The health of the FIA market is perhaps best judged by those who sell more product. On this score, the trend is clear: The higher the overall annuity production (all product types) among respondents polled in the survey, the more likely that advisors were to say that FIA sales increased “somewhat” or “substantially” over the year prior.
Thus, 33 percent of advisors who sold between $250,000 and $1 million in premium experienced an increase in FIA sales; and more than 1 in 10 (11 percent) saw a “substantial increase.” In comparison, close to half of advisors (45 percent) whose annuity premiums topped $1 million enjoyed a rise in FIA production last year, and 14 percent saw a substantial rise (Figure 2).

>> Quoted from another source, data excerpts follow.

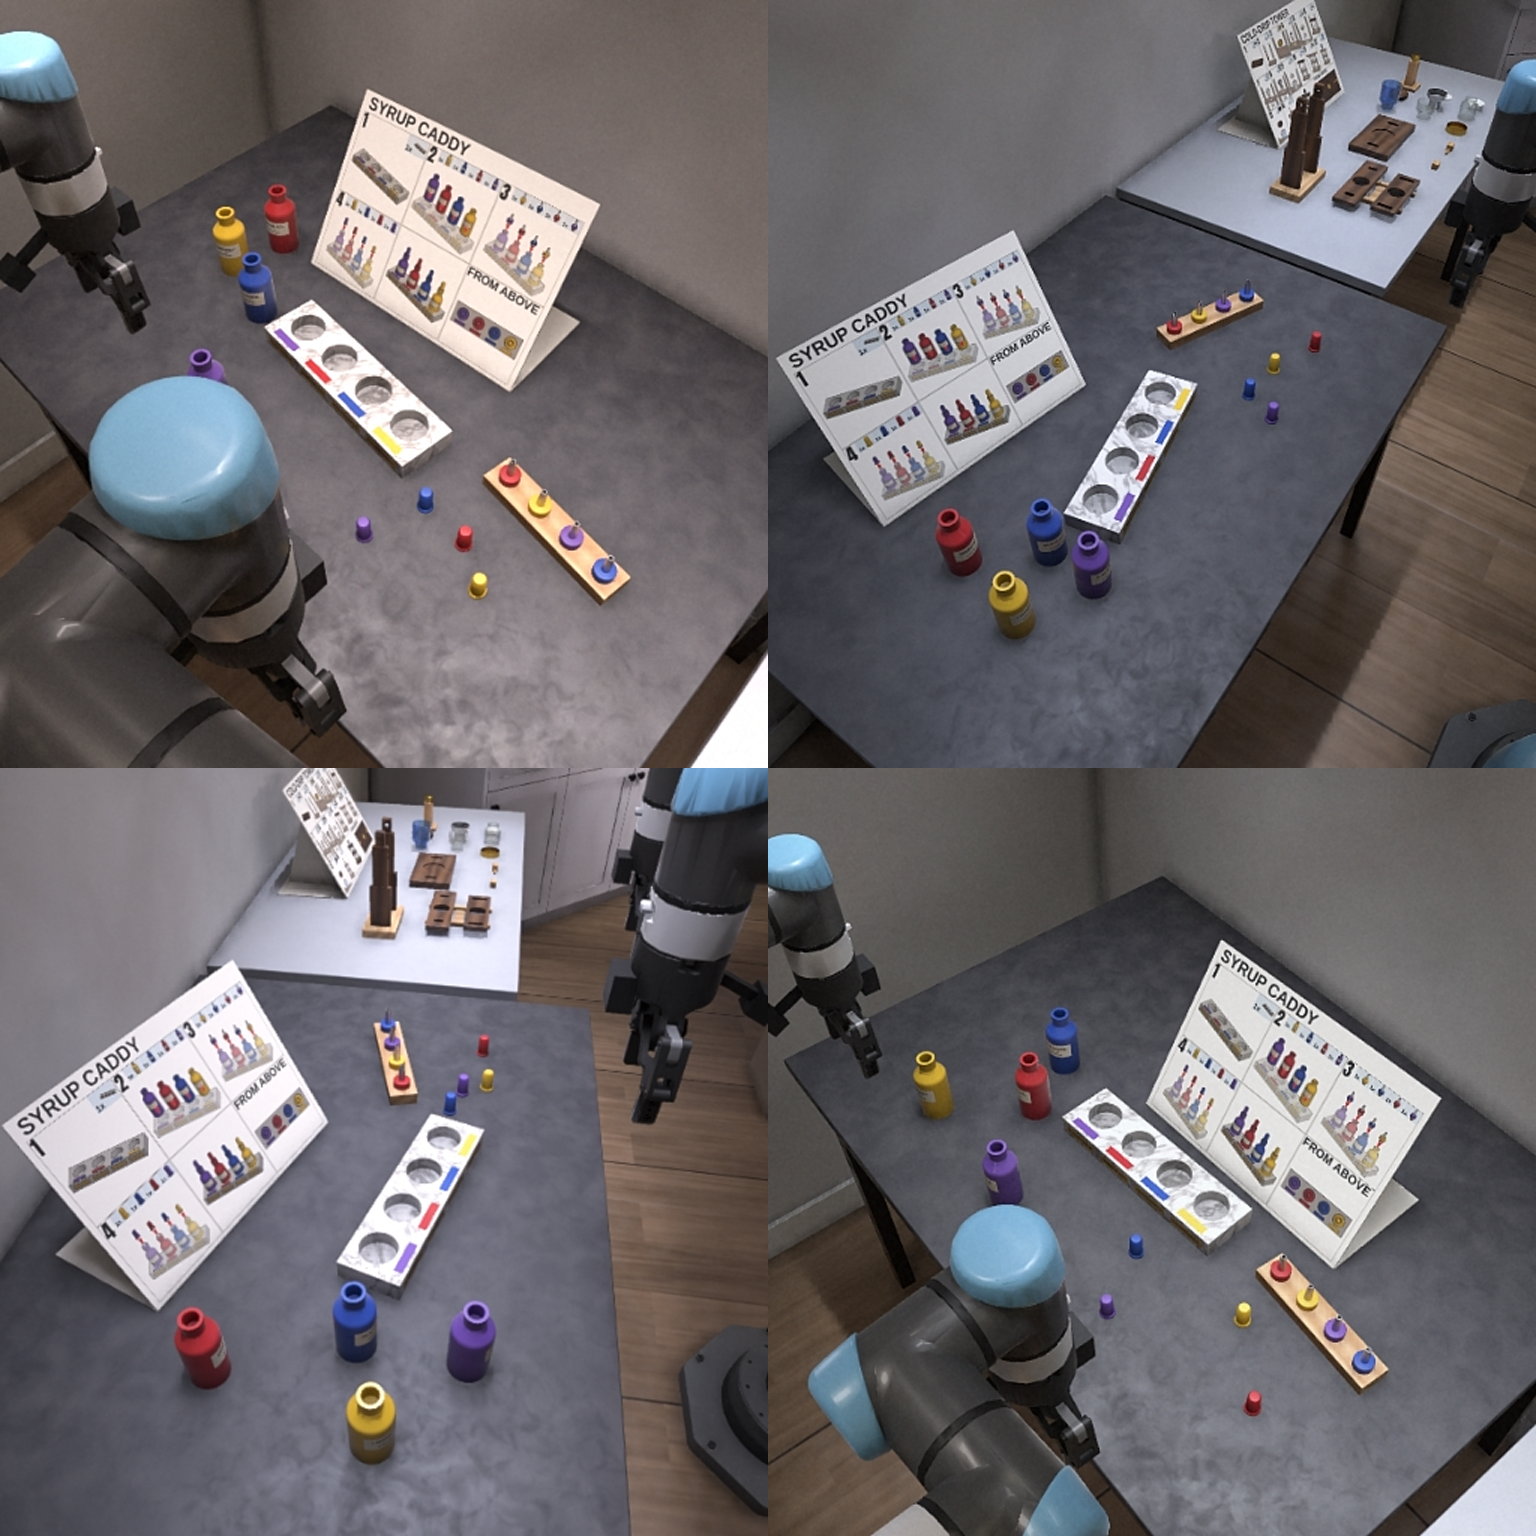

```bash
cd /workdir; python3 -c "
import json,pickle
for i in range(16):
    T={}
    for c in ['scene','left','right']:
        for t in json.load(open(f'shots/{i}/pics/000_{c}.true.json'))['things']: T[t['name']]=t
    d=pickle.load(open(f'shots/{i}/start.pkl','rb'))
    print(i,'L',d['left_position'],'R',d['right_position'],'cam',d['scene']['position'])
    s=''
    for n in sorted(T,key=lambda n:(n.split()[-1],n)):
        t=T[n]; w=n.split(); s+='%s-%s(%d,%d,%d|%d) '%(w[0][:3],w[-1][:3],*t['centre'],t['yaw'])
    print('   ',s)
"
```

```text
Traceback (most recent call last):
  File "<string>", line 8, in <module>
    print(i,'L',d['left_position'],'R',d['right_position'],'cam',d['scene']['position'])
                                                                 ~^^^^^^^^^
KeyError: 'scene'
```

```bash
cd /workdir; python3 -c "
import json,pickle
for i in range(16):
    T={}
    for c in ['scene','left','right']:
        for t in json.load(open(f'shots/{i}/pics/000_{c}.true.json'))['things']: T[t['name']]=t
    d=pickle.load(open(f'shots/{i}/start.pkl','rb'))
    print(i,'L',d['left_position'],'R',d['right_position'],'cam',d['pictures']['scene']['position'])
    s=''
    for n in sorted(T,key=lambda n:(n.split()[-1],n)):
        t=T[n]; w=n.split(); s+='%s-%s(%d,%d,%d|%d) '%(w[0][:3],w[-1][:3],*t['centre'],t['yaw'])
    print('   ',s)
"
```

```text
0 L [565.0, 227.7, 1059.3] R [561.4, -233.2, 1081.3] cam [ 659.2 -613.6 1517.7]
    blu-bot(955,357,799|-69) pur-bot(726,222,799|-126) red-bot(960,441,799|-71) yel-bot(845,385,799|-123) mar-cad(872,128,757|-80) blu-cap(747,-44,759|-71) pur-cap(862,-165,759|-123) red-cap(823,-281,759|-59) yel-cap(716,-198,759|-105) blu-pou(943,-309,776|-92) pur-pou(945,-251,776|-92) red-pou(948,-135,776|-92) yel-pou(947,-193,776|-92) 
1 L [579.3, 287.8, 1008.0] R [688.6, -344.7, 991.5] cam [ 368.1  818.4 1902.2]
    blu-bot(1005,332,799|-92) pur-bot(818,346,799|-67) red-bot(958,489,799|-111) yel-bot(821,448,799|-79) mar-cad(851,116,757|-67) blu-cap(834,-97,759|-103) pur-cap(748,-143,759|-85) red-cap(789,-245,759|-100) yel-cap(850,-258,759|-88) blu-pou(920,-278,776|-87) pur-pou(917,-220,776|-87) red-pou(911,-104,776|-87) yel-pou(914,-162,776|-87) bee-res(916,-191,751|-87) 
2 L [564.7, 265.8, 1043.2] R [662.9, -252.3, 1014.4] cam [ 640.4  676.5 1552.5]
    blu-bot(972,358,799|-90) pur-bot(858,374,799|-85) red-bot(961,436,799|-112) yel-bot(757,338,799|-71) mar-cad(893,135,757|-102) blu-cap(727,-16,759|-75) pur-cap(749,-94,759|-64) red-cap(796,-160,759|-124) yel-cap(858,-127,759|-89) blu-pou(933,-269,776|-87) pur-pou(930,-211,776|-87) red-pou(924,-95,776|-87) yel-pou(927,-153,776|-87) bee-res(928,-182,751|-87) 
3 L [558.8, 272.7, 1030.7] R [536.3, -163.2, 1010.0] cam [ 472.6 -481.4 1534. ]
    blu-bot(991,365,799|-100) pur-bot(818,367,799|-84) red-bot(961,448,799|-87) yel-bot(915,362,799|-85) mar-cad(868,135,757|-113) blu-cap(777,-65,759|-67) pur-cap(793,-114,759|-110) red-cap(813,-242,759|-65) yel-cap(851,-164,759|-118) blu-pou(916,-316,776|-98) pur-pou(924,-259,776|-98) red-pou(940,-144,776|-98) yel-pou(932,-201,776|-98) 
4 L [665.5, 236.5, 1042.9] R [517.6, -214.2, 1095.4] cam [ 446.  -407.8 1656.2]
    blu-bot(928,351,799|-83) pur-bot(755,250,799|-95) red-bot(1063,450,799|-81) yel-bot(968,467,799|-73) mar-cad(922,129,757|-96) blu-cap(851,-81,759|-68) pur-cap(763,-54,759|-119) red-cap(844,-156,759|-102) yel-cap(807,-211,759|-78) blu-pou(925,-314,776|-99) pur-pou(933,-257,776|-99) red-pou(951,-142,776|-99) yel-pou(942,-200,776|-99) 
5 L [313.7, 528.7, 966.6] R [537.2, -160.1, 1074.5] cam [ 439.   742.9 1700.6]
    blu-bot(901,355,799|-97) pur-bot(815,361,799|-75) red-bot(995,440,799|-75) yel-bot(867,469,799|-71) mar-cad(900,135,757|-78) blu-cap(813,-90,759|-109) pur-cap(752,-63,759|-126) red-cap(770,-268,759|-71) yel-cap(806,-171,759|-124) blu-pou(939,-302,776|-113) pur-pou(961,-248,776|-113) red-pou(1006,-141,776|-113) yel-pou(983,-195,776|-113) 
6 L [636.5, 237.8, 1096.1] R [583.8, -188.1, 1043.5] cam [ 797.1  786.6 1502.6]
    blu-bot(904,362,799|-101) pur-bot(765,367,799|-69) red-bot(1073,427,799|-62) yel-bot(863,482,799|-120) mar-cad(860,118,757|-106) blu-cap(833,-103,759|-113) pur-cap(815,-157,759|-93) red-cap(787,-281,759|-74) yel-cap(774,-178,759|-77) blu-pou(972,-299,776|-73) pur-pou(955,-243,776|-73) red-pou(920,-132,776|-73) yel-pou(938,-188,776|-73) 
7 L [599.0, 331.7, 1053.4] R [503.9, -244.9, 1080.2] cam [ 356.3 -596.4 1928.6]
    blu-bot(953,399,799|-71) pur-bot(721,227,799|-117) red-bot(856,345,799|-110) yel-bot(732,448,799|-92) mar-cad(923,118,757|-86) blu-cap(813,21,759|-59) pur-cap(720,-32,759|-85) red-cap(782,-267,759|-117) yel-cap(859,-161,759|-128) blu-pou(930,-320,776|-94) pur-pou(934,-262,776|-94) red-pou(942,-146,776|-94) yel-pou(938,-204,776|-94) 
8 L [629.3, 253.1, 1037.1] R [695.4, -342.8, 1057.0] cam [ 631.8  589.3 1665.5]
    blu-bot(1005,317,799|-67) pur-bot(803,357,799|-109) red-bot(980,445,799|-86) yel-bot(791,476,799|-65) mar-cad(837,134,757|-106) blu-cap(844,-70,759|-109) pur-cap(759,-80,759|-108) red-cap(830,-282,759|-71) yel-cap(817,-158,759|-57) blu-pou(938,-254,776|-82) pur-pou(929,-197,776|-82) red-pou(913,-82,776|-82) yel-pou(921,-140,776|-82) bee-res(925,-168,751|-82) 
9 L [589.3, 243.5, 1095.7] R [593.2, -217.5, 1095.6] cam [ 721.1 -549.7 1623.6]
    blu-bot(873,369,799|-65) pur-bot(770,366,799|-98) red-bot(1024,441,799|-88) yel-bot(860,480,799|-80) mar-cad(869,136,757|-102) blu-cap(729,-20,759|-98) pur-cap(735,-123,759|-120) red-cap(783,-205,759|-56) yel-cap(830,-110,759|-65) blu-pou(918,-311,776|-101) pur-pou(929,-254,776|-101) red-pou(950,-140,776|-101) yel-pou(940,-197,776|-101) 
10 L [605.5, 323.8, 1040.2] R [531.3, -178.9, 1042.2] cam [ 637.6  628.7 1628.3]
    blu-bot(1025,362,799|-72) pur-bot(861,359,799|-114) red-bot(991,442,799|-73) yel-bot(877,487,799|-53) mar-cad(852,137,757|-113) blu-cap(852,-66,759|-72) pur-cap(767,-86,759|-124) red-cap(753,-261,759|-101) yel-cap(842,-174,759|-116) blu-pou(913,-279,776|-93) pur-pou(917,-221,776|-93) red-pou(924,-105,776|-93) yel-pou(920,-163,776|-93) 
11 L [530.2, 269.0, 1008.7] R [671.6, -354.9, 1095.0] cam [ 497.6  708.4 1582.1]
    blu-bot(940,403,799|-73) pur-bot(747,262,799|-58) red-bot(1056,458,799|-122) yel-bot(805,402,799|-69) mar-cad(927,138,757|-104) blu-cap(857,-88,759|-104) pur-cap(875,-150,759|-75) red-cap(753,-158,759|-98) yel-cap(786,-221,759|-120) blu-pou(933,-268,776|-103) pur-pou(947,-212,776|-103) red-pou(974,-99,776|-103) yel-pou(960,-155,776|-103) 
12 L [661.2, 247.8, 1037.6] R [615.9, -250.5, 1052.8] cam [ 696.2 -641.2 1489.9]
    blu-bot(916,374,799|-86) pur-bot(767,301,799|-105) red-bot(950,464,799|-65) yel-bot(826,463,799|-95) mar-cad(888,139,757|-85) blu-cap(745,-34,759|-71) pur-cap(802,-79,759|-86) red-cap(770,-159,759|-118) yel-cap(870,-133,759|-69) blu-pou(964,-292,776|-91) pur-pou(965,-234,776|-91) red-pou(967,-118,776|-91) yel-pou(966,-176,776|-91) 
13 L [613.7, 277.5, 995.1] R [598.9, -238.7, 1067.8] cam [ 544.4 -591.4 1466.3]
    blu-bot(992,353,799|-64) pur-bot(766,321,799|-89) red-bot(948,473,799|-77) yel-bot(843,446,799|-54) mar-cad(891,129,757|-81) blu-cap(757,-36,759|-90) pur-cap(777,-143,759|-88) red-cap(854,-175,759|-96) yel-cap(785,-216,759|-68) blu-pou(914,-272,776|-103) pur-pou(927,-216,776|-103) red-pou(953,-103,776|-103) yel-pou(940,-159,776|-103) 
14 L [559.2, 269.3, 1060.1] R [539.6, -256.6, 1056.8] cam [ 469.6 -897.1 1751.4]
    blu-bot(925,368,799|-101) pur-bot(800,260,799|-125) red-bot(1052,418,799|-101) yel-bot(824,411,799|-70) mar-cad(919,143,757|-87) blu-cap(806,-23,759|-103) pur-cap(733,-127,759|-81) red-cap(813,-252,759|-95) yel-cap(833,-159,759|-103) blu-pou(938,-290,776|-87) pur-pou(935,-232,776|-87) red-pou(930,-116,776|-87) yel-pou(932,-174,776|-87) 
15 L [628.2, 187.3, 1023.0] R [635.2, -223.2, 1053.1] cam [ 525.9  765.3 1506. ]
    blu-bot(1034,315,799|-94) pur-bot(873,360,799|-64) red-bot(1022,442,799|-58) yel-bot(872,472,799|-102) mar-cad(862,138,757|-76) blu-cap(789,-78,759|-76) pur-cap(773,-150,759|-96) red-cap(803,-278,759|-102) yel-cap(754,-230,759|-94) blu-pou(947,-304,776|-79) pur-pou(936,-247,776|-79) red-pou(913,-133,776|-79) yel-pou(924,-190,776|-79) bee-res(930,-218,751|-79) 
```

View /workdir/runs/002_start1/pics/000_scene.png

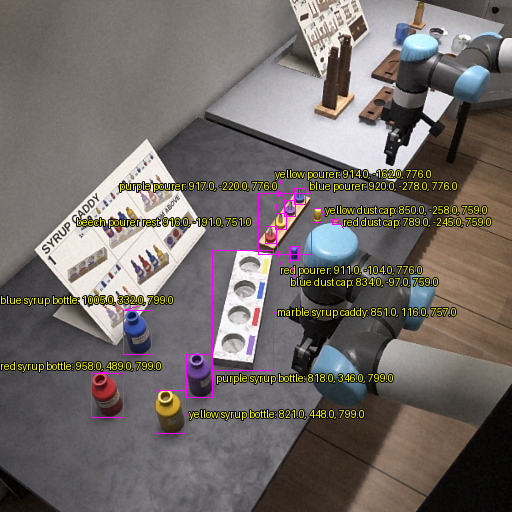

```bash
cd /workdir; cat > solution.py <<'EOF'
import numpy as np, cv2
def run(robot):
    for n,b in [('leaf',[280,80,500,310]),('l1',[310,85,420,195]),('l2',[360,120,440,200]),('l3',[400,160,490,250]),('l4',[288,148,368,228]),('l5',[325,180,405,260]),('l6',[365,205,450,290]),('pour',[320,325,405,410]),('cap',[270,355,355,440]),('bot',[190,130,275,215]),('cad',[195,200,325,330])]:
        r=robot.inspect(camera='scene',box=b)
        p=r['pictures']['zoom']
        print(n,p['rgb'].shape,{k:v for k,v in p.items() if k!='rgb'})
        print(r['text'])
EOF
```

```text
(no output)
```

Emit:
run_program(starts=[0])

Perhaps not unexpectedly, a higher proportion of insurance-oriented advisors than investment advisors saw gains in FIA sales: 31 percent versus 24 percent, respectively. Among those citing substantial increases, the insurance-oriented producers again were more highly represented: 10 percent versus 8 percent.
As to advisors polled who cited a modest or substantial decline in FIA production last year, those whose premiums were below $250,000 constituted the largest group at 18 percent. In contrast, fewer advisors whose premium levels exceeded $250,000 and $1 million cited declines in FIA production: 12 percent and 7 percent, respectively.